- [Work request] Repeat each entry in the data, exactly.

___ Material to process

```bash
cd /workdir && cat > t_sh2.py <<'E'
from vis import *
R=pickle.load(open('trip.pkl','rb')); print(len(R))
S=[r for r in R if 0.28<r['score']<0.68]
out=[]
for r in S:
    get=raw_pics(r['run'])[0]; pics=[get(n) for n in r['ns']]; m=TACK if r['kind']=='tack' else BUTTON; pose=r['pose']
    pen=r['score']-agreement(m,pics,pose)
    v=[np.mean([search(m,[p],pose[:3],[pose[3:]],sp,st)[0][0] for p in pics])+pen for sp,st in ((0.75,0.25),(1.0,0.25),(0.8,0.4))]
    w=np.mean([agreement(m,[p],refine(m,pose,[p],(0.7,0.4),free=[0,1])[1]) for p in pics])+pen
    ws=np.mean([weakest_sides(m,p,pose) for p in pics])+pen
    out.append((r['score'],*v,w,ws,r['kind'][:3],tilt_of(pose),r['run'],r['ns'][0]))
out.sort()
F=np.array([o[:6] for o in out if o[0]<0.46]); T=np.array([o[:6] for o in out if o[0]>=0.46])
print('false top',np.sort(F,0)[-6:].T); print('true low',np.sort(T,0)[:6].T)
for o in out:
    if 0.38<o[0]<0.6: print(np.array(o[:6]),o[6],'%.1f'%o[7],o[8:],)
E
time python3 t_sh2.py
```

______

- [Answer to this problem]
```bash
cd /workdir && cat > t_sh2.py <<'E'
from vis import *
R=pickle.load(open('trip.pkl','rb')); print(len(R))
S=[r for r in R if 0.28<r['score']<0.68]
out=[]
for r in S:
    get=raw_pics(r['run'])[0]; pics=[get(n) for n in r['ns']]; m=TACK if r['kind']=='tack' else BUTTON; pose=r['pose']
    pen=r['score']-agreement(m,pics,pose)
    v=[np.mean([search(m,[p],pose[:3],[pose[3:]],sp,st)[0][0] for p in pics])+pen for sp,st in ((0.75,0.25),(1.0,0.25),(0.8,0.4))]
    w=np.mean([agreement(m,[p],refine(m,pose,[p],(0.7,0.4),free=[0,1])[1]) for p in pics])+pen
    ws=np.mean([weakest_sides(m,p,pose) for p in pics])+pen
    out.append((r['score'],*v,w,ws,r['kind'][:3],tilt_of(pose),r['run'],r['ns'][0]))
out.sort()
F=np.array([o[:6] for o in out if o[0]<0.46]); T=np.array([o[:6] for o in out if o[0]>=0.46])
print('false top',np.sort(F,0)[-6:].T); print('true low',np.sort(T,0)[:6].T)
for o in out:
    if 0.38<o[0]<0.6: print(np.array(o[:6]),o[6],'%.1f'%o[7],o[8:],)
E
time python3 t_sh2.py
```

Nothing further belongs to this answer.